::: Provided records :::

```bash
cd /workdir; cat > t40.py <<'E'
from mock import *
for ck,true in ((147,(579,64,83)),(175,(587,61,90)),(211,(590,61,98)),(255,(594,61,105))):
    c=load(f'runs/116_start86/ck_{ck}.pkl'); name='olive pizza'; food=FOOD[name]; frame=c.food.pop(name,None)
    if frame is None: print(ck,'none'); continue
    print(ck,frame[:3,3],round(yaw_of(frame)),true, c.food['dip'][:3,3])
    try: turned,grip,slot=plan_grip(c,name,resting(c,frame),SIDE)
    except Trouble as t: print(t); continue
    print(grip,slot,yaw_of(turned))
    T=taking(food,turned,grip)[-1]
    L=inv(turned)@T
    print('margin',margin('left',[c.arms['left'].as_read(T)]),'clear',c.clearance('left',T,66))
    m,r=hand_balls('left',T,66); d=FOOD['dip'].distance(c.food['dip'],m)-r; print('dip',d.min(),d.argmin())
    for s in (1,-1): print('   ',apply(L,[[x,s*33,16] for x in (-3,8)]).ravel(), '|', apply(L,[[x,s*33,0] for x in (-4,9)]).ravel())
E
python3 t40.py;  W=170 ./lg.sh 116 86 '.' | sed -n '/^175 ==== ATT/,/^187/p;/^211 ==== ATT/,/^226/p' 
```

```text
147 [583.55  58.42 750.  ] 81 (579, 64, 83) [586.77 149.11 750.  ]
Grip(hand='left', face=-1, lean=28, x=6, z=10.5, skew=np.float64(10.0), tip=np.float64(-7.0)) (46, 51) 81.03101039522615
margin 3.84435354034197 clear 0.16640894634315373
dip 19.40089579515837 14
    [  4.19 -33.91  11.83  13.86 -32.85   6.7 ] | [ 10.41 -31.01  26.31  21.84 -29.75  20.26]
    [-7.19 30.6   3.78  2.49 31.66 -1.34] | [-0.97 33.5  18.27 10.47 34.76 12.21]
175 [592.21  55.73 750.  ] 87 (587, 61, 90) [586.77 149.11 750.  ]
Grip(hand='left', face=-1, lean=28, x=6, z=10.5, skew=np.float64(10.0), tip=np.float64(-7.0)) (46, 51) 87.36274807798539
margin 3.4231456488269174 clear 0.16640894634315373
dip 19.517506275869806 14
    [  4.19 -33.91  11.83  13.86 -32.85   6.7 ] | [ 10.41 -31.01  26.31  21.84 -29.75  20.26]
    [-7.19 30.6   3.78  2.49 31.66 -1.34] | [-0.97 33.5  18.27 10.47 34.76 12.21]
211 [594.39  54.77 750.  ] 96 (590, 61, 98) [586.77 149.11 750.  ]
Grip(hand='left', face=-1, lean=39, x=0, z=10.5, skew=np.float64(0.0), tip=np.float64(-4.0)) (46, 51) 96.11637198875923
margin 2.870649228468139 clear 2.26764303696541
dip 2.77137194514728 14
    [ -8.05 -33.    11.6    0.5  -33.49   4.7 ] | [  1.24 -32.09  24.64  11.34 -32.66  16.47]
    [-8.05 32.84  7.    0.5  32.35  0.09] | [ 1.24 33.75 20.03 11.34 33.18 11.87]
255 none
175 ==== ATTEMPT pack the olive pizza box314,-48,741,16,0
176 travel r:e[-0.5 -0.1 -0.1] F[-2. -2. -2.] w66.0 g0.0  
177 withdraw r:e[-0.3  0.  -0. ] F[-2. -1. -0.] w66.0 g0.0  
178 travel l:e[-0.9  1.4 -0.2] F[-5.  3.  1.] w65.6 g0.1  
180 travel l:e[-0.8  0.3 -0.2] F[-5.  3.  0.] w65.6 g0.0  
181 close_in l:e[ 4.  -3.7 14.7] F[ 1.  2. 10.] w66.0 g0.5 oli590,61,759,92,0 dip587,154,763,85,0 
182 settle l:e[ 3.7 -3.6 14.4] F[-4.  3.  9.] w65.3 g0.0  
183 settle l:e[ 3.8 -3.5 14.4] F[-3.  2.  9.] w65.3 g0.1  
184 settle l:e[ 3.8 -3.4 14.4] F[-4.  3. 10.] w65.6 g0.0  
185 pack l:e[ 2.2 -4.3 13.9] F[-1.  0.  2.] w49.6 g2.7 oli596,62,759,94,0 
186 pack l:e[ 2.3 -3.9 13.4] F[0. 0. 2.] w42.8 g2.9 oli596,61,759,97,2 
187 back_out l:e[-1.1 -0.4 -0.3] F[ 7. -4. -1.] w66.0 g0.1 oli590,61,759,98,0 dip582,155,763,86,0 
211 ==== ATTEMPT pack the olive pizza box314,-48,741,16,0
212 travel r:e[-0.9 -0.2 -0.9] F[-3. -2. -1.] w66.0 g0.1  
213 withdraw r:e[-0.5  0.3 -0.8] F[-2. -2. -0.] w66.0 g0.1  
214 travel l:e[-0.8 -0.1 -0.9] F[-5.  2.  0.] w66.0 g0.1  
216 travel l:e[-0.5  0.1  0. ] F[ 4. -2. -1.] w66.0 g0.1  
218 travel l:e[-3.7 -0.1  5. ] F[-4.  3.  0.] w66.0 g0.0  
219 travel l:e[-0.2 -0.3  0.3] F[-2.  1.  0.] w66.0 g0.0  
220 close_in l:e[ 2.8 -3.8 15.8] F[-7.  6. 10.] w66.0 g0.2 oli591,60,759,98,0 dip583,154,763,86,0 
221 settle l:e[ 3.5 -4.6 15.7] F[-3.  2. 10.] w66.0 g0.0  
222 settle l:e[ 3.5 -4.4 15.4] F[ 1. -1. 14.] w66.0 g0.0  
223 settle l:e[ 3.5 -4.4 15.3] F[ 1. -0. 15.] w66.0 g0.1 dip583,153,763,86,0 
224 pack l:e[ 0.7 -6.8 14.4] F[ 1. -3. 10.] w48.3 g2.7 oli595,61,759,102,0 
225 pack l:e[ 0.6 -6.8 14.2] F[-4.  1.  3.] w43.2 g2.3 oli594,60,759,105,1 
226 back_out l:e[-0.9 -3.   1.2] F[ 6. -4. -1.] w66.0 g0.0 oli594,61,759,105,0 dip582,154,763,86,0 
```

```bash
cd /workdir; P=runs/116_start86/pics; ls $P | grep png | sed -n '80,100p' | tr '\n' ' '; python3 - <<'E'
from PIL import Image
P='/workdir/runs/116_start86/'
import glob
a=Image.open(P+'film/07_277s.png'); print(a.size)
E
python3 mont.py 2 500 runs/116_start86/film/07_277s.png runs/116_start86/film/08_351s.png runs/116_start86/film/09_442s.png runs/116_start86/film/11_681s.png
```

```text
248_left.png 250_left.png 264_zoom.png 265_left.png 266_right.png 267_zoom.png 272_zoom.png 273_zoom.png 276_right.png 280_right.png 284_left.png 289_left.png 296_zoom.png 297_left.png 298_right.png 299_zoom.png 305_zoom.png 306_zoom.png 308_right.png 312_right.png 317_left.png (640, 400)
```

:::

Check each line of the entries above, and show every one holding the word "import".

from mock import *
from PIL import Image
import glob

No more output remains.